By Matthew Prensky of Institute Justice.
"Late last month a Tennessee state commission found zoning, particularly single-family zoning, was one of the driving factors behind the state’s affordable housing crisis. The findings mirror a growing trend across the country: officials have finally realized that overly restrictive zoning is problematic.
For more than 100 years municipalities have enacted increasingly strict and arbitrary rules to control where homes are built. Zoning was supposedly meant to help protect residents by restricting what could be built next to them, particularly in residential areas. But as officials are starting to learn, zoning has helped create a severe housing shortage, causing home prices to skyrocket. It has also been weaponized by local officials to punish critics or hurt well-meaning Americans who were trying to use their land to solve public problems. Now, jurisdictions are rolling back zoning regulations.
Today, as much as 75% of land that is zoned for housing in American cities is set aside for single-family zoning, one of the most restrictive types of zoning. While only 40 of the 95 counties in Tennessee had zoning in 2020, the Tennessee state commission said that among the six counties it studied, larger multi-family housing like triplexes isn’t allowed on more than 94% of the land. In fact, in one of the counties, 82% of the land is zoned for single-family homes only.
When comparing counties with zoning to those without it, the commission found the presence of zoning was associated with a lower rate of available housing, thereby exacerbating housing affordability dilemma. And that finding is consistent with a broader national trend: the more restrictive the zoning, the greater the cost of housing. To combat this problem, the commission looked to other U.S. locales that have already started to tackle the affordable housing shortage wrought by their own overly restrictive zoning laws. Based on those findings, it recommended lawmakers enact legislation that incentivizes local governments to adopt zoning reforms—a strategy the commission said other states such as Montana have adopted in the past.

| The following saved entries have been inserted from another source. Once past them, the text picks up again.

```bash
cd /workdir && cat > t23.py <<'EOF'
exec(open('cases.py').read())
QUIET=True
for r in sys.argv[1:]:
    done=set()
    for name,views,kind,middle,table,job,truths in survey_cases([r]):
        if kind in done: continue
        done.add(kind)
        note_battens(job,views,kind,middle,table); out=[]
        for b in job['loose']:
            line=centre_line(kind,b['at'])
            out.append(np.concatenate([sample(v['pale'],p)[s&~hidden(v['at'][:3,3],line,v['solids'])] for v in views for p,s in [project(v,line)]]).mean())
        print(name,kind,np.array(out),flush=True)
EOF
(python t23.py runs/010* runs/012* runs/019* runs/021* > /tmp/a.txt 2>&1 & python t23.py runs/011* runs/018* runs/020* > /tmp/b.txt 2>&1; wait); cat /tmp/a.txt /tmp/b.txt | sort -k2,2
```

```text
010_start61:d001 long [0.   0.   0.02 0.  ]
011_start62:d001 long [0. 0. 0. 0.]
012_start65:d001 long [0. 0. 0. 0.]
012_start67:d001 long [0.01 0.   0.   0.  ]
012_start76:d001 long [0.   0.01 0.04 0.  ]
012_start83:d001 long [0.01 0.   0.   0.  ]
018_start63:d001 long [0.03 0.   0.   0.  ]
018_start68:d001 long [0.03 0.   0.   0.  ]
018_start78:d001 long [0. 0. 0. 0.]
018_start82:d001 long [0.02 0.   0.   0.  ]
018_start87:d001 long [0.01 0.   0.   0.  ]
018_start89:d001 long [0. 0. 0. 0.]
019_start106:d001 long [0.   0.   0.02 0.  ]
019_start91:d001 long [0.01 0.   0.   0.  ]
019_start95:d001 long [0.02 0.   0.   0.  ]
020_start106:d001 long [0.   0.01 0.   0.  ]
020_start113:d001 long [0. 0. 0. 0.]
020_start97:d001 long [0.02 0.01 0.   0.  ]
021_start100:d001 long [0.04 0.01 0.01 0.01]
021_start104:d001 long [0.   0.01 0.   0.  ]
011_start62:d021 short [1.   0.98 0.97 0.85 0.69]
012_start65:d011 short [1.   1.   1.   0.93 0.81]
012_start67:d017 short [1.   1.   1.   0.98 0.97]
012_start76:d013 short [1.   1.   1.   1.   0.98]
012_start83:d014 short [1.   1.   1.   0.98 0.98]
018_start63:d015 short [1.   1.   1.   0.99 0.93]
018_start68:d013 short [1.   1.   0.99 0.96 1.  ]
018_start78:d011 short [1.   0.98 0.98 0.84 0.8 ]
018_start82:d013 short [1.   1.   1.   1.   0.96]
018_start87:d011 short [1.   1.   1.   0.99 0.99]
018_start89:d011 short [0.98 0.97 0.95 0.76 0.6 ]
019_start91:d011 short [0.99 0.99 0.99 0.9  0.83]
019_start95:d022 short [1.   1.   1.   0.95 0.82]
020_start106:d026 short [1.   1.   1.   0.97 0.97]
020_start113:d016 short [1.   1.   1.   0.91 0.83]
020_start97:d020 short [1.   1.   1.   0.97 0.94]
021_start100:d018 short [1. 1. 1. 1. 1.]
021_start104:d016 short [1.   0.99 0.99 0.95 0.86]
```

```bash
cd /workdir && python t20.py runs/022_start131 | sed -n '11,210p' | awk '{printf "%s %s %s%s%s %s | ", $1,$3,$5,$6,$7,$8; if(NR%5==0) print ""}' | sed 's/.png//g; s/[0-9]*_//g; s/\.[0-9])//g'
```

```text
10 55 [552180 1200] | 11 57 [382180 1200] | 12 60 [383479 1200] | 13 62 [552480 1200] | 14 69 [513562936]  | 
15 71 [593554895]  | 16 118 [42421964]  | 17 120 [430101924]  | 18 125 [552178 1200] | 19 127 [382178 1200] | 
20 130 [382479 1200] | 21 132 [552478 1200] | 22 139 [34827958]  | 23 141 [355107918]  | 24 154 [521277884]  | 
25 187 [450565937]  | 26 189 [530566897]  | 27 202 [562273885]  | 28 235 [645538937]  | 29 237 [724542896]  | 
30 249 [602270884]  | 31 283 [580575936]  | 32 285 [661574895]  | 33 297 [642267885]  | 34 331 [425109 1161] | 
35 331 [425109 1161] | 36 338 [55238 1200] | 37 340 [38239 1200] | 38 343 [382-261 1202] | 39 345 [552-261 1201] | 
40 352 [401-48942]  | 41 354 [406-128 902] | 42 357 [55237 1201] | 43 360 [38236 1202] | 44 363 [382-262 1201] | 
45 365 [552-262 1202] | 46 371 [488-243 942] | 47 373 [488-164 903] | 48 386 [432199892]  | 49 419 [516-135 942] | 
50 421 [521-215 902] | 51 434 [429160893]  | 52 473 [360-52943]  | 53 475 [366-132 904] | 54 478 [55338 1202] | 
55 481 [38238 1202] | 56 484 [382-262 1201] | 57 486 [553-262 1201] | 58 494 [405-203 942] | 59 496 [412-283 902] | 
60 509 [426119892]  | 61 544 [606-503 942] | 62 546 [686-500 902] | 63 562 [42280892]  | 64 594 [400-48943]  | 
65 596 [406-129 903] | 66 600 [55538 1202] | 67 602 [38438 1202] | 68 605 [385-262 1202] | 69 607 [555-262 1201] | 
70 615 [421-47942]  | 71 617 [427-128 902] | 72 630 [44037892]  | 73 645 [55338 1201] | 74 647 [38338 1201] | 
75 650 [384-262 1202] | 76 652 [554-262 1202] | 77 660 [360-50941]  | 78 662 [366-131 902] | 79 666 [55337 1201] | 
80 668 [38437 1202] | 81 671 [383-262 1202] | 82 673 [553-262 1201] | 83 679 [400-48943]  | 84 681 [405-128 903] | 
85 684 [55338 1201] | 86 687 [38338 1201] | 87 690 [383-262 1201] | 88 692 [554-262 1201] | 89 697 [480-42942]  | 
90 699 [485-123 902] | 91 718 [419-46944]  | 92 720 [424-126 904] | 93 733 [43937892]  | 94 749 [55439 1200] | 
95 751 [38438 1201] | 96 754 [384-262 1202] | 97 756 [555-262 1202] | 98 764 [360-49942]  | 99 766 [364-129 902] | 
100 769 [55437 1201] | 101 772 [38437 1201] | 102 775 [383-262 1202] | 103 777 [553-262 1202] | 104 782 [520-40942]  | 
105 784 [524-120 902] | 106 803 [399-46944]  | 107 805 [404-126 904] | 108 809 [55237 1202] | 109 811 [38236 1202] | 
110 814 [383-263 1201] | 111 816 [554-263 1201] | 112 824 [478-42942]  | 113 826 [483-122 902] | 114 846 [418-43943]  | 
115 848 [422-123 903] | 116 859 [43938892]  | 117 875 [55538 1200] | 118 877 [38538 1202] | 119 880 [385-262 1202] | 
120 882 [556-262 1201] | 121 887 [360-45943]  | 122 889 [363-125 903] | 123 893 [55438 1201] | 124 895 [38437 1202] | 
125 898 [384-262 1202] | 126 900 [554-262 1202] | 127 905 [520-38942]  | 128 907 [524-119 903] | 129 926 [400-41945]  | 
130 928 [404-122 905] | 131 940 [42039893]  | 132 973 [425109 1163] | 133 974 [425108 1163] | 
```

Local, state, and even federal lawmakers have started loosening or ending restrictive zoning practices altogether in recent years. Montana, Oregon, California, Washington, and Maine have ended single-family zoning. Most recently, Arizona enacted two laws—one that gives homeowners in certain cities the right to build multiple accessory dwelling units on their properties and another that requires cities of 75,000 or more to allow builders to build duplexes, triplexes, and townhomes in portions of new single-family zoning.
Housing has become unaffordable for too many Americans. Reforming zoning, particularly single-family zoning, will not only help address housing affordability; it will also restore Americans’ right to use their properties as they see fit. Nationwide, arbitrary zoning requirements have stopped Americans from finding private solutions to local affordable housing crises, opening and operating home businesses, or using their land to help others or their community. Prohibiting all these uses simply because the government doesn’t believe they belong in a certain area is both counterproductive and illogical.
Zoning has wreaked havoc on housing in America. Its deprived people of their right to use their land as they see fit, punished well-meaning individuals, and driven a core part of the American Dream—owning a home—out of reach for far too many. Everyone wants to live somewhere safe, convenient, and affordable; overly restrictive zoning shouldn’t get in the way of that. At IJ, we’re working to fix that through our new Zoning Justice Project, and luckily, it seems some local, state, and federal leaders are finally joining in on that fight."